Néanmoins, il est possible de ressentir rapidement l'énergie de cette puissance de vie lorsque nous nous laissons aller à la sensation corporelle en présence d'une personne libérée du poids de cette matière qui est constituée de résidus de souffrance incrustés en nous.

28 novembre 2016

En pratique

La sensation de soi est un ressenti puissant, un ressenti d'Amour.

Dans notre vie 'normale', nous n'avons pas ce ressenti ou alors il se manifeste par instant seulement.
Pourtant, ce ressenti peut être développé jusqu'à nous laisser absorber complètement par la réalité d'Être.

La réalité d'Être se manifeste dans le corps, à travers la 'puissance de vie' qui irrigue tout notre corps.
Cette 'puissance de vie' est bien souvent réduite à une 'peau de chagrin' tant nos douleurs du passé se sont agglomérées dans notre chair au point de nous habiller d'une seconde peau que nous confondons avec la réalité de ce que nous sommes.

Pour ressentir pleinement notre belle puissance de vie, il est nécessaire de percer puis de dissoudre complètement cette seconde peau, même si nous ne la percevons pas comme telle.
C'est un travail qui passe par le corps et non par le mental.

Des techniques et des pratiques, venant principalement d'Orient, peuvent aider à développer cette puissance de vie mais, bien souvent, ici, en Occident, ces pratiques se révèlent inappropriées tant nos 'noeuds énergétiques' sont serrés et notre fonctionnement commandé par notre tête. Nous sommes focalisés sur notre bien-être, voulant à tout prix contrecarrer le mal-être quand il se présente à nous.

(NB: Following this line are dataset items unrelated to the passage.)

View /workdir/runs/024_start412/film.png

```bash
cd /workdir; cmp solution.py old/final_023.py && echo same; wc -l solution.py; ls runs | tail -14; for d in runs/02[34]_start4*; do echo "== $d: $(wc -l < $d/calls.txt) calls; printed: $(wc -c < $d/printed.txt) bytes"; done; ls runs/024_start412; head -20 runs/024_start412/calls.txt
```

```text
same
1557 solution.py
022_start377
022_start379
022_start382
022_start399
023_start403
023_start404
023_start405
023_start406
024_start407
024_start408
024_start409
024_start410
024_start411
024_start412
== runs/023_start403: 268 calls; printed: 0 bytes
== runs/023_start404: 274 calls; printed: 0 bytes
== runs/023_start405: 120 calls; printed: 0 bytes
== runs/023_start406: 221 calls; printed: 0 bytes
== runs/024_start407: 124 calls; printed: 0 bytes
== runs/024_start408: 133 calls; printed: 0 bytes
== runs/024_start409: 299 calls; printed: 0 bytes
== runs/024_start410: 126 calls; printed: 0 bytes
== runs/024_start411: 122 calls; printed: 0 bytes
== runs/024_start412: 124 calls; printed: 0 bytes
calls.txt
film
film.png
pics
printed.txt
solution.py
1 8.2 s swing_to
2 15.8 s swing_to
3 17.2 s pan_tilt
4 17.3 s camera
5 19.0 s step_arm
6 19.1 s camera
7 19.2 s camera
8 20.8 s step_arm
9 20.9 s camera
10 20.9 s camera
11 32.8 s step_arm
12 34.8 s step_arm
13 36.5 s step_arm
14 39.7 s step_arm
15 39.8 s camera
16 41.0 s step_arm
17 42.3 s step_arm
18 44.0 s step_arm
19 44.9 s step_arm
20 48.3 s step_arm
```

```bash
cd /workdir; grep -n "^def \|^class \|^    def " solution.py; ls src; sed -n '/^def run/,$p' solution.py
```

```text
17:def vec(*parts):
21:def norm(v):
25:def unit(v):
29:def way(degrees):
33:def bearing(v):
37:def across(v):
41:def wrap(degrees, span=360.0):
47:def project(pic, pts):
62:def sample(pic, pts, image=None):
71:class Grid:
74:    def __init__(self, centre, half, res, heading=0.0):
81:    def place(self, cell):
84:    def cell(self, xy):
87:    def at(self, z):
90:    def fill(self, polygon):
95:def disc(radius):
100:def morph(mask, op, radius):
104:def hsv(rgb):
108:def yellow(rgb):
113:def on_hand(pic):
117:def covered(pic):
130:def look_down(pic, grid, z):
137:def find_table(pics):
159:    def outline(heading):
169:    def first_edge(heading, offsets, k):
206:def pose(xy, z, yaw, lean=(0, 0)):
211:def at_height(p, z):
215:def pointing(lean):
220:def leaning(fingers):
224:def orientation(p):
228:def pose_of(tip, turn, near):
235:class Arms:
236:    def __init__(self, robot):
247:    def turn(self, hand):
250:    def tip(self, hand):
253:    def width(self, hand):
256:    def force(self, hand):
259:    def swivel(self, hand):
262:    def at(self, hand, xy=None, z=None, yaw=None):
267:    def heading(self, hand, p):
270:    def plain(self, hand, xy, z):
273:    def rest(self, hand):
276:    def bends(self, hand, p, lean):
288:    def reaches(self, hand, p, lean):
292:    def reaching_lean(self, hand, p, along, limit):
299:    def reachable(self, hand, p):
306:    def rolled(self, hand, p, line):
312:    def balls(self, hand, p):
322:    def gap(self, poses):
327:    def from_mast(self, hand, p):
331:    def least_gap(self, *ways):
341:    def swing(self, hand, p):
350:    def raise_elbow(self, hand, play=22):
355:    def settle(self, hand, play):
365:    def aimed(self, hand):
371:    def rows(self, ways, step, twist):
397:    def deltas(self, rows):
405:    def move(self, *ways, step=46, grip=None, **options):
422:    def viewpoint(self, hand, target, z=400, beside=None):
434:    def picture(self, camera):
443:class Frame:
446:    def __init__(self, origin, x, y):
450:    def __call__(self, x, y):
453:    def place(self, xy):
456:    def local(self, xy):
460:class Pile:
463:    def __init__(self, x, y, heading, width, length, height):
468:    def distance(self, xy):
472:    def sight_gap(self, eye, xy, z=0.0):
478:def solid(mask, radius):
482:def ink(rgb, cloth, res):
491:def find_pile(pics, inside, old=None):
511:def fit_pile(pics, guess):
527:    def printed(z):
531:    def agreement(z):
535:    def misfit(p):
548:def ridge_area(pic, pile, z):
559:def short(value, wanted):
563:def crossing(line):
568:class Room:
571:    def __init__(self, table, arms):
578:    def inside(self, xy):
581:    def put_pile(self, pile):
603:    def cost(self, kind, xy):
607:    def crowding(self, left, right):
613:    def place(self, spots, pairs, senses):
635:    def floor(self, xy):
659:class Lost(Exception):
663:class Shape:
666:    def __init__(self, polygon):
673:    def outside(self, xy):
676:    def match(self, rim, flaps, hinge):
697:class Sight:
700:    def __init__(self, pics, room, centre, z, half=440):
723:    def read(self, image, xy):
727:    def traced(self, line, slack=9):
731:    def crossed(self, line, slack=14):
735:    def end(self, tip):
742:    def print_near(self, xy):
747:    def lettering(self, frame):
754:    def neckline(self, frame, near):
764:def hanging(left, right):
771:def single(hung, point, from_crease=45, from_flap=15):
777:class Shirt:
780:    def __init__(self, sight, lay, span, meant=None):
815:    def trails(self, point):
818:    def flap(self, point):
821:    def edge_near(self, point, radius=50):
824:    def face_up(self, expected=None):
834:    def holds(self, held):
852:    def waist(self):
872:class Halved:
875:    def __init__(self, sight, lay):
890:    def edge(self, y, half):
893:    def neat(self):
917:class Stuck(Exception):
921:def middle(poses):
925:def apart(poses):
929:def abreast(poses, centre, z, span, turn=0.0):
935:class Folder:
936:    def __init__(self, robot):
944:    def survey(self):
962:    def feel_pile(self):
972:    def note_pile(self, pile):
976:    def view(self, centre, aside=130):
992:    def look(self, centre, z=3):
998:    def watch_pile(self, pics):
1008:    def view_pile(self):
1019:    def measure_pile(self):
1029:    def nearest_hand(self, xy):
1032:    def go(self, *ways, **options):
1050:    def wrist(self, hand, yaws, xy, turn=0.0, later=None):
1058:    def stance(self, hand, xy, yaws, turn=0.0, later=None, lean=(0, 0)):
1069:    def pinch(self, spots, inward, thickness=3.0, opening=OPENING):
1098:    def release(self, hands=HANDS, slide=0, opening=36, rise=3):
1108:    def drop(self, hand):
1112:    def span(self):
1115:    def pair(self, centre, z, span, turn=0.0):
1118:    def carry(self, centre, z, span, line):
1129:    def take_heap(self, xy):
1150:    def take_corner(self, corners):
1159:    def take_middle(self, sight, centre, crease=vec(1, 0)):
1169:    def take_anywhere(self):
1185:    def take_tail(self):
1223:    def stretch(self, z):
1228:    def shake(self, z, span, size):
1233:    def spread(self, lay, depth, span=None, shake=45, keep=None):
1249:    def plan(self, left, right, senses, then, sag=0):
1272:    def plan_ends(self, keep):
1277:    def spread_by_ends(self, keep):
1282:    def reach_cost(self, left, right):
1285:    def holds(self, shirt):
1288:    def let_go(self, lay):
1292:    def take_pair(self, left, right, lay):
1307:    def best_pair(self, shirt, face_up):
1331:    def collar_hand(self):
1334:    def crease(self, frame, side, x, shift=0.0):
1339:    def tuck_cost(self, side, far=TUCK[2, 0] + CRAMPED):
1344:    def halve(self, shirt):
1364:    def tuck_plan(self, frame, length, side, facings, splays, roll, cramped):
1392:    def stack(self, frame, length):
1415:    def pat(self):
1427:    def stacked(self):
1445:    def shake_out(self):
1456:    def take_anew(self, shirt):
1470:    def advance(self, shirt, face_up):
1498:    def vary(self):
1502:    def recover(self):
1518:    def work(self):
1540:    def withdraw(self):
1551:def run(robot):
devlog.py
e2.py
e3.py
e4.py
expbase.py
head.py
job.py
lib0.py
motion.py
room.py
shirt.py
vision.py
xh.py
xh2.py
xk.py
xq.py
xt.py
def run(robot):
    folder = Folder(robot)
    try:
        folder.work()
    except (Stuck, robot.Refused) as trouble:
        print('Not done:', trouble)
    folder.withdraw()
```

Alors, quelle est la voie ? Peut-être d'oublier la voie et de revenir au ressenti, à la sensation corporelle.

Après 10 années d'expérimentations intérieures, guidée par des enseignants de valeur lorsque c'était nécessaire et toujours accompagnée sur mon chemin, j'ai renoué, sans qu'il n'y ait rien de personnel à cela, avec ma puissance de vie. Rien de spécial pourtant. Juste une entrée dans la matière psychique et énergétique de l'Être. Mais cette 'entrée en matière' est une révolution, un mouvement de transformation et de guérison intenses. L'Être qui supplante la personne.